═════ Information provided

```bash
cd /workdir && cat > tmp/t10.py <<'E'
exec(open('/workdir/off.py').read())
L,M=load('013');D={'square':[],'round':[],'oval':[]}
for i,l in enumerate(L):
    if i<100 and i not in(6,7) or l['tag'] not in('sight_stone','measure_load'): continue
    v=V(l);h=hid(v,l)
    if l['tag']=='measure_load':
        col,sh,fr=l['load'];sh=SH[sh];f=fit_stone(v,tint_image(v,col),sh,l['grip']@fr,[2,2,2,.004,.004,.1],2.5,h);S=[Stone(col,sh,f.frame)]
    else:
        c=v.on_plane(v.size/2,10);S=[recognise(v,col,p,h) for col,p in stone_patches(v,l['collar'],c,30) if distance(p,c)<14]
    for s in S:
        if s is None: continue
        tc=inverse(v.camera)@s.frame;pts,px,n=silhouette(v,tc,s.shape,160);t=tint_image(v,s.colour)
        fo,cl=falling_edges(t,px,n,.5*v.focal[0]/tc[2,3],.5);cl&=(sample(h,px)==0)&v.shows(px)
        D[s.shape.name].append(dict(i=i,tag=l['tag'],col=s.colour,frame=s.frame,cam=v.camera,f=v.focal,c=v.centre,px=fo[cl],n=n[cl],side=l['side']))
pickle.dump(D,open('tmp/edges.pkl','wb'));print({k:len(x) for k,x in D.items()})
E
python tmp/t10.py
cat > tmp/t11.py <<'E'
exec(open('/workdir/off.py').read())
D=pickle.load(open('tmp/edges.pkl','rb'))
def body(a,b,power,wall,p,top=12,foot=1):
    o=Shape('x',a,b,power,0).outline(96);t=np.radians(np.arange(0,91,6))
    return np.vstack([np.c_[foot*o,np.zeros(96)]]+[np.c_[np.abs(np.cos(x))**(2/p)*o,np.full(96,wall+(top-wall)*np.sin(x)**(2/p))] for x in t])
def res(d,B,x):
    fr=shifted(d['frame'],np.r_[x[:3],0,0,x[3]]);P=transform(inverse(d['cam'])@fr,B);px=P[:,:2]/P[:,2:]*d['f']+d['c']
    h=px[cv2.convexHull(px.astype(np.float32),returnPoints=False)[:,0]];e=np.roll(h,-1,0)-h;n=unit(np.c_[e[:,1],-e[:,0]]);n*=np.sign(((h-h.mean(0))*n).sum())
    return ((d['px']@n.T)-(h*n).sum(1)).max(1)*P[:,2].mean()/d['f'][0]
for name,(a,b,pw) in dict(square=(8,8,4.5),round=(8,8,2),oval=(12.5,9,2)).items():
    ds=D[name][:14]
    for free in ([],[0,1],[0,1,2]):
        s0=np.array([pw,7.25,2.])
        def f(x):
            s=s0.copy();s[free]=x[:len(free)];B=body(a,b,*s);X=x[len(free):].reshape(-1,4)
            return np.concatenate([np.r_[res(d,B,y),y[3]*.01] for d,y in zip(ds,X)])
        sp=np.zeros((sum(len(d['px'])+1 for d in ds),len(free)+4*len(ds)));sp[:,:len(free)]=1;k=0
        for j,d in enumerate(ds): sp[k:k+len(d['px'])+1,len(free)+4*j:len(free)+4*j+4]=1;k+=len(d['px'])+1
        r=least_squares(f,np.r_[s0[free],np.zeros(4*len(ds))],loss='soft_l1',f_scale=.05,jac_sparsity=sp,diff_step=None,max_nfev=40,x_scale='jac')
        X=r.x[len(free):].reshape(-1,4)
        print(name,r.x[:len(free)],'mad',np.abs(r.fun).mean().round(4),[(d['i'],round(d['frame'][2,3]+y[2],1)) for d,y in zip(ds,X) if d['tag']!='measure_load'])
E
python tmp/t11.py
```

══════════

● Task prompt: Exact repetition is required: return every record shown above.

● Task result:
```bash
cd /workdir && cat > tmp/t10.py <<'E'
exec(open('/workdir/off.py').read())
L,M=load('013');D={'square':[],'round':[],'oval':[]}
for i,l in enumerate(L):
    if i<100 and i not in(6,7) or l['tag'] not in('sight_stone','measure_load'): continue
    v=V(l);h=hid(v,l)
    if l['tag']=='measure_load':
        col,sh,fr=l['load'];sh=SH[sh];f=fit_stone(v,tint_image(v,col),sh,l['grip']@fr,[2,2,2,.004,.004,.1],2.5,h);S=[Stone(col,sh,f.frame)]
    else:
        c=v.on_plane(v.size/2,10);S=[recognise(v,col,p,h) for col,p in stone_patches(v,l['collar'],c,30) if distance(p,c)<14]
    for s in S:
        if s is None: continue
        tc=inverse(v.camera)@s.frame;pts,px,n=silhouette(v,tc,s.shape,160);t=tint_image(v,s.colour)
        fo,cl=falling_edges(t,px,n,.5*v.focal[0]/tc[2,3],.5);cl&=(sample(h,px)==0)&v.shows(px)
        D[s.shape.name].append(dict(i=i,tag=l['tag'],col=s.colour,frame=s.frame,cam=v.camera,f=v.focal,c=v.centre,px=fo[cl],n=n[cl],side=l['side']))
pickle.dump(D,open('tmp/edges.pkl','wb'));print({k:len(x) for k,x in D.items()})
E
python tmp/t10.py
cat > tmp/t11.py <<'E'
exec(open('/workdir/off.py').read())
D=pickle.load(open('tmp/edges.pkl','rb'))
def body(a,b,power,wall,p,top=12,foot=1):
    o=Shape('x',a,b,power,0).outline(96);t=np.radians(np.arange(0,91,6))
    return np.vstack([np.c_[foot*o,np.zeros(96)]]+[np.c_[np.abs(np.cos(x))**(2/p)*o,np.full(96,wall+(top-wall)*np.sin(x)**(2/p))] for x in t])
def res(d,B,x):
    fr=shifted(d['frame'],np.r_[x[:3],0,0,x[3]]);P=transform(inverse(d['cam'])@fr,B);px=P[:,:2]/P[:,2:]*d['f']+d['c']
    h=px[cv2.convexHull(px.astype(np.float32),returnPoints=False)[:,0]];e=np.roll(h,-1,0)-h;n=unit(np.c_[e[:,1],-e[:,0]]);n*=np.sign(((h-h.mean(0))*n).sum())
    return ((d['px']@n.T)-(h*n).sum(1)).max(1)*P[:,2].mean()/d['f'][0]
for name,(a,b,pw) in dict(square=(8,8,4.5),round=(8,8,2),oval=(12.5,9,2)).items():
    ds=D[name][:14]
    for free in ([],[0,1],[0,1,2]):
        s0=np.array([pw,7.25,2.])
        def f(x):
            s=s0.copy();s[free]=x[:len(free)];B=body(a,b,*s);X=x[len(free):].reshape(-1,4)
            return np.concatenate([np.r_[res(d,B,y),y[3]*.01] for d,y in zip(ds,X)])
        sp=np.zeros((sum(len(d['px'])+1 for d in ds),len(free)+4*len(ds)));sp[:,:len(free)]=1;k=0
        for j,d in enumerate(ds): sp[k:k+len(d['px'])+1,len(free)+4*j:len(free)+4*j+4]=1;k+=len(d['px'])+1
        r=least_squares(f,np.r_[s0[free],np.zeros(4*len(ds))],loss='soft_l1',f_scale=.05,jac_sparsity=sp,diff_step=None,max_nfev=40,x_scale='jac')
        X=r.x[len(free):].reshape(-1,4)
        print(name,r.x[:len(free)],'mad',np.abs(r.fun).mean().round(4),[(d['i'],round(d['frame'][2,3]+y[2],1)) for d,y in zip(ds,X) if d['tag']!='measure_load'])
E
python tmp/t11.py
```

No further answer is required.